Quand je demande pourquoi en France, pays de 2 600 000 entreprises, il y a DIX fois moins de PME que chez nos voisins allemands, pourquoi il n’existe chez nous que des Très Petites Entreprises ou des grands groupes, on me repond invariablement que c’est la faute des charges. La densité du tissu des PME françaises m’intéresse beaucoup car je pense que la clé de l’innovation, du dévelopement et de l’emploi réside précisément dans la capacité d’une économie à accepter l’émergence d’un ensemble consistant de moyens-bons, au lieu de se contenter de la simplicité dangereuse d’un champion national et d’une myriade de tout petits.

Quand je demande à des employeurs comment ils embauchent, ils me répondent à l’unanimité « sur diplôme », quelque soit le poste. Or notre système de formation est tendu vers un seul objectif : produire les 10 % d’une classe d’âge aptes à intégrer une grande école, puis aptes à servir dans un grand groupe du CAC40. La question suivante, que je me mets dans la poche, c’est que deviennent les autres ? Et tous ceux qui n’ont pas saisi le premier coche ? Et tous ceux qui n’ont pas saisi leur coche, selon leur talent, selon la vie, qui fait que l’on peut être très démotivé à 20 ans et très motivé à 40 ? Comme le note Patrick Fauconnier dans son livre « La Fabrique des meilleurs », Seuil, seuls 38 % d’une classe d’âge obtiennent ce diplôme supérieur qui peut les laisser espérer accéder à l’eldorado du bon emploi, et encore, sauf pour les 10 % premiers, le fameux bac + 5 ne garantit plus l’emploi.
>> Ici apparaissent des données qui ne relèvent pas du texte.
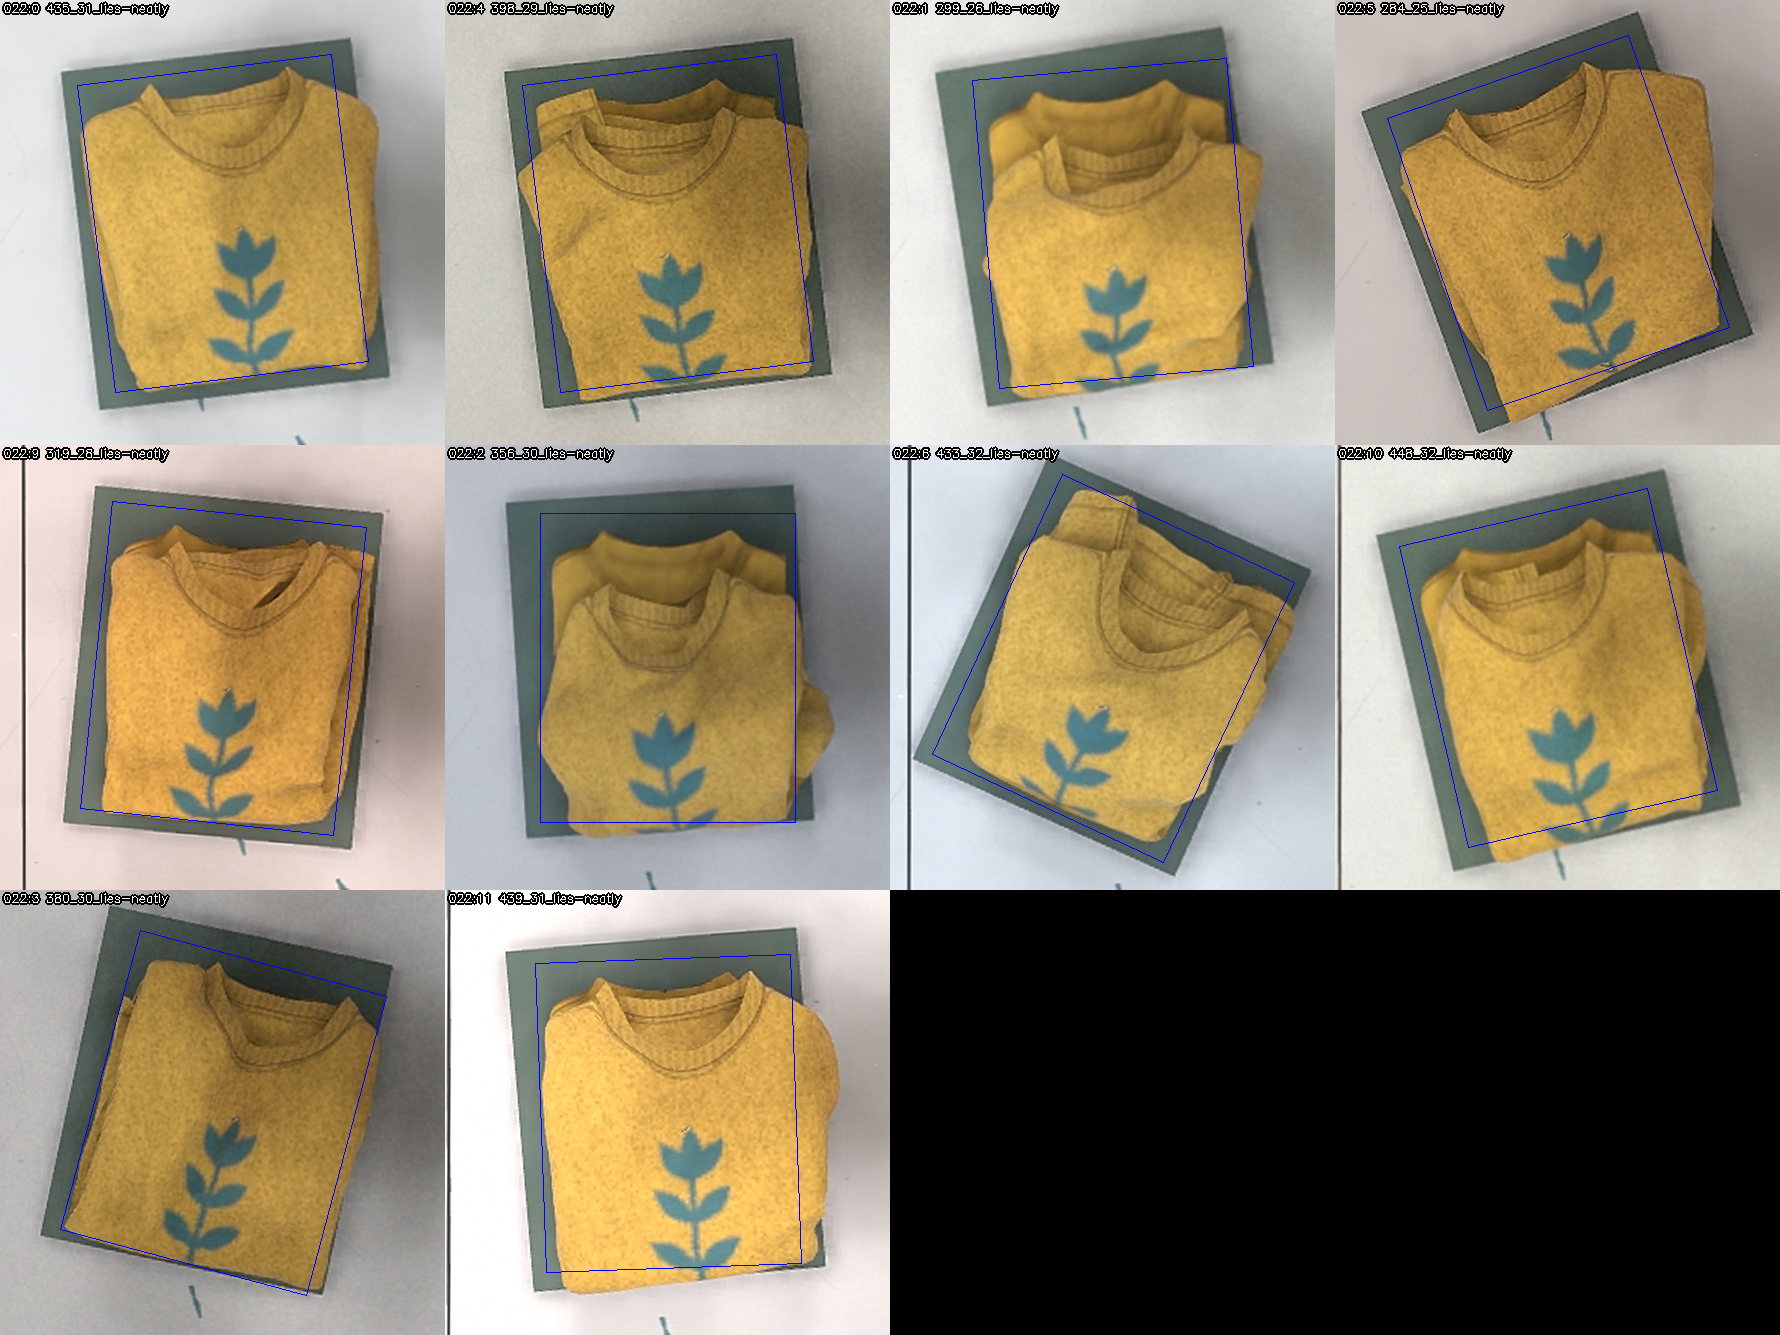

Aujourd’hui, la mondialisation impose non pas de sélectionner les meilleurs sur des critères reproductibles, ce qui prend du temps, mais de permettre à ceux qui s’adaptent le mieux à des situations changeantes et imprévues de devenir les meilleurs.

Dans notre système de formation des élites, les responsabilités politiques et économiques sont pratiquement réservées aux seuls détenteurs de sésames obtenus à l’âge de 20 ans. Ce système n’incite pas les lauréats à la remise en question et à la nécessaire adaptation à un monde en perpétuelle évolution. Il empêche, surtout, que les élites soient régulièrement mises au défi.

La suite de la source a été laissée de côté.